Le secret de confession ne peut «jamais et pour aucune raison» être violé, rappelle avec force la Pénitencerie apostolique dans une note publiée le 1er juillet 2019. Ce document affirme également que l’absolution d’un crime ou délit ne peut «jamais» être conditionnée à la reddition devant la justice.

Le progrès «technico-scientifique», commente durement le document, est bien souvent une «involution culturelle et morale» qui oublie Dieu, voire qui Lui est hostile. Existe ainsi une «hypertrophie communicative» qui vient s’opposer à la recherche de la vérité, et un monde de la communication qui semble vouloir se substituer à la réalité. Cela se retrouve même parmi les croyants, où certains dépensent de précieuses énergies à la recherche d’informations ou de scandales, afin d’aller dans le sens de l’opinion publique. Celle-ci devient le tribunal «ultime» et peut illégitimement et «irréparablement» porter atteinte à la réputation d’une personne.

Préjugé négatif préoccupant

Dans ce contexte, dénonce la Pénitencerie apostolique, apparaît un «préjugé négatif préoccupant» à l’égard de l’Eglise qui est réduite aux tensions qui peuvent exister au sein de sa hiérarchie ou – pire encore – aux abus horriblement commis par des membres du clergé. Cela conduit à «l’injustifiable revendication» que l’Eglise doit conformer son propre droit aux droits civils afin de garantir sa rectitude. Et ce particulièrement en matière de secret, à commencer par le secret de confession.

La note de la Pénitencerie apostolique vient ainsi réaffirmer l’inviolabilité du sceau de la confession qui vient «directement du droit divin» et est donc à la fois «indispensable» et «indisponible». Il relève de l’essence même du christianisme et le prêtre doit défendre le secret de confession, y compris jusqu’à donner son sang. Il ne lui est «jamais et pour aucune raison» permis de rompre ce secret. D’autant plus que le prêtre ne sait pas véritablement les péchés révélés, puisqu’il ne les a pas écoutés en son nom, mais en celui de Dieu. Ainsi, il lui est interdit de s’en souvenir volontairement et il est tenu à en supprimer le souvenir. Dans le même sens, même le pénitent n’a pas le vouloir de relever son confesseur de cette obligation de silence.

L’absolution ne peut être conditionnée à la reddition

Le sceau de la confession, rappelle encore la note, s’applique également lorsque l’absolution ne peut être concédée. A ce sujet, la Pénitencerie apostolique affirme que l’absolution ne peut jamais être conditionnée par l’obligation de se livrer à la justice civile, en vertu du principe nemo tenetur se detegere (personne n’est tenu à s’accuser soi-même). En revanche, pour être valide, le sacrement nécessite le sincère repentir et la ferme résolution de s’amender et de pas réitérer le mal commis. Si le pénitent est une victime, il est de la mission du confesseur de l’informer de ses droits et des instruments juridiques.

Le secret de confession, défend le Saint-Siège, ne peut jamais être vu comme une «connivence» avec le mal, dont il est au contraire le «seul véritable antidote». En effet, c’est la garantie de la possibilité de s’abandonner à l’amour de Dieu et d’ainsi se laisser convertir et transformer par cet amour, pour agir selon celui-ci dans la vie concrète.
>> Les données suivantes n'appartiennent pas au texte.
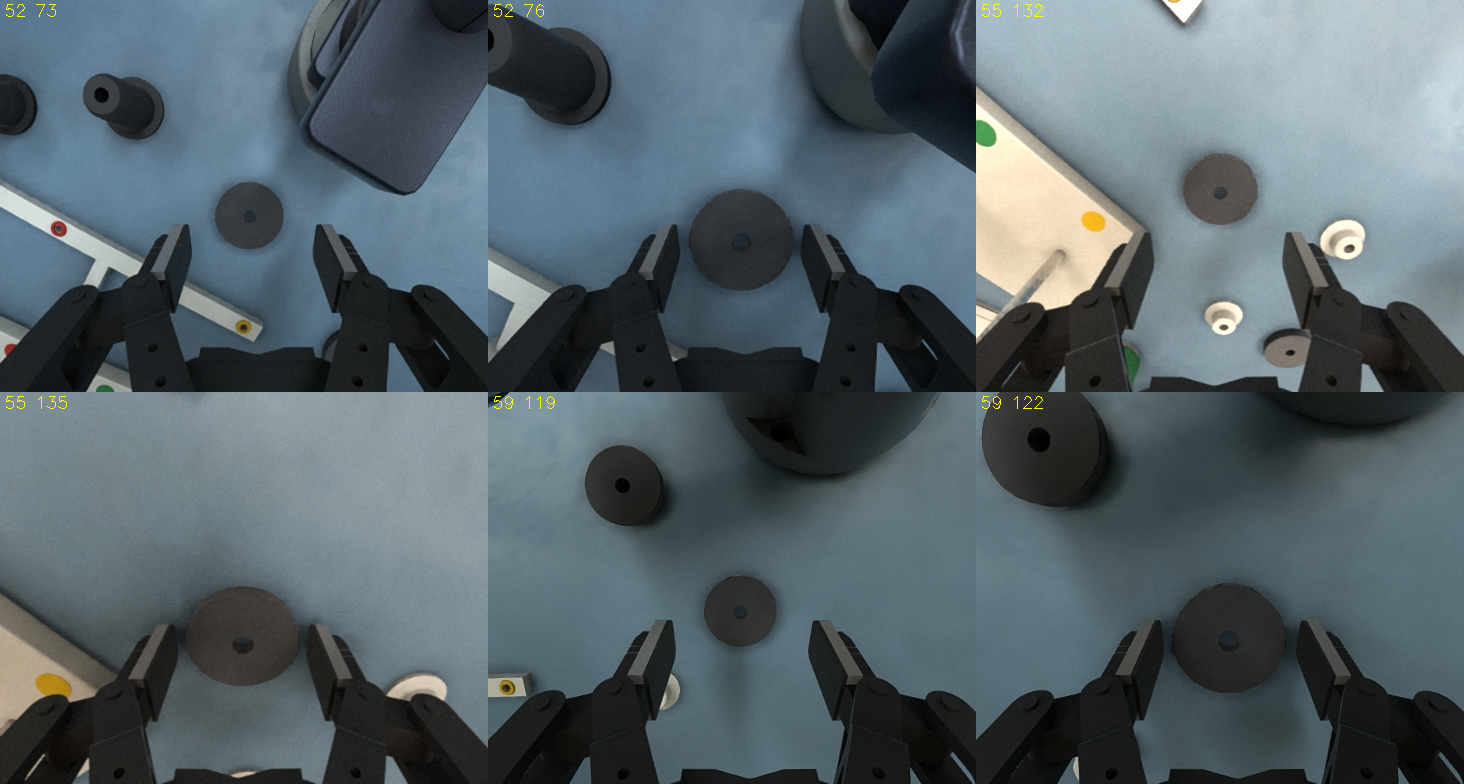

Par ailleurs, la note ne se limite pas au secret de confession et revient sur la direction spirituelle, c’est-à-dire sur le for interne ›extra-sacramentel’. Dans la direction spirituelle, le fidèle ouvre «librement» le secret de sa conscience, pour être accompagné vers l’accomplissement de la volonté de Dieu. Cette mission ne peut donc se concevoir que «devant Dieu» et requiert également le secret «ad extra». Par exemple, illustre la note, que ce soit pour les candidats au sacerdoce que pour les causes en béatification, le même secret est imposé aux directeurs spirituels qu’aux confesseurs.

Enfin, la Pénitencerie apostolique revient sur les autres secrets dans l’Eglise, en particulier le secret pontifical. Les informations couvertes par ce secret relevant du salut des âmes et du bien de l’Eglise, seul le pontife peut interpréter correctement l’usage qui doit en être fait. Sur la révélation ou le silence d’autres secrets, il convient de se conformer au «précepte de l’amour fraternel» et aux degrés de correction fraternelle: admonestation privée, admonestation avec une personne, admonestation avec quelques personnes, et enfin seulement admonestation publique (Mt 18, 15-17).

Le secret de confession attaqué dans certains pays

En cette époque de communication massive où la vie de personnes peut être «brûlée» par des informations, il est nécessaire de redécouvrir la force de la parole et son potentiel destructif, conclut le document. Il convient de retrouver un «ardent amour pour la vérité» et d’éviter tout usage instrumentalisé et erroné d’informations sur la vie privée, sociale et ecclésiale qui puissent offenser tant la dignité de la personne que la Vérité, c’est-à-dire le Christ Lui-même.

Signé le 29 juin du cardinal Mauro Piacenza, pénitencier majeur, et de Mgr Krzysztof Nykiel, régent, ce document a été approuvé le 21 juin par le pape François qui en a ordonné la publication. Il intervient alors que certains Etats – notamment l’Australie ou la Californie – veulent légiférer pour nier le secret de confession, en particulier en matière d’abus sexuels sur mineurs.

En mai dernier, le Saint-Siège avait dévoilé le motu proprio Vos estis lux mundi qui impose aux clercs et consacrés une obligation de dénoncer de tels abus dont ils auraient eu connaissance, sauf s’ils les avaient appris dans le cadre de leur «ministère sacré» (Code de droit canon 1548§2). Alors que seul le secret de confession semblait concerné, cette note semble élargir au secret de la direction de conscience et au secret pontifical. (cath.ch/imedia/xln/rz)


La note sur le secret de confession n’est pas une «tolérance» envers les «exécrables» abus, explique le cardinal Piacenza      

La note de la Pénitencerie apostolique sur le secret de confession et le for interne publiée ce 1er juillet 2019 n’est en aucun cas une «justification» des abus commis par des membres du clergé. C’est ce qu’affirme le cardinal Mauro Piacenza, pénitencier majeur, dans une présentation de la note diffusée par le Saint-Siège le même jour.

L’époque actuelle, estime le cardinal italien en reprenant la note, est souvent caractérisée par un désir «morbide» de circulation de l’information, qu’elle soit vraie ou fausse. Cela porte atteinte à la bonne réputation des personnes mais aboutit aussi à la demande de soumission de l’Eglise à l’ordonnancement juridique des Etats, au nom d’une «prétendue équité et transparence». Il a ainsi semblé «urgent» à la Pénitencerie apostolique de rappeler que le secret de confession n’admet «aucune» exception.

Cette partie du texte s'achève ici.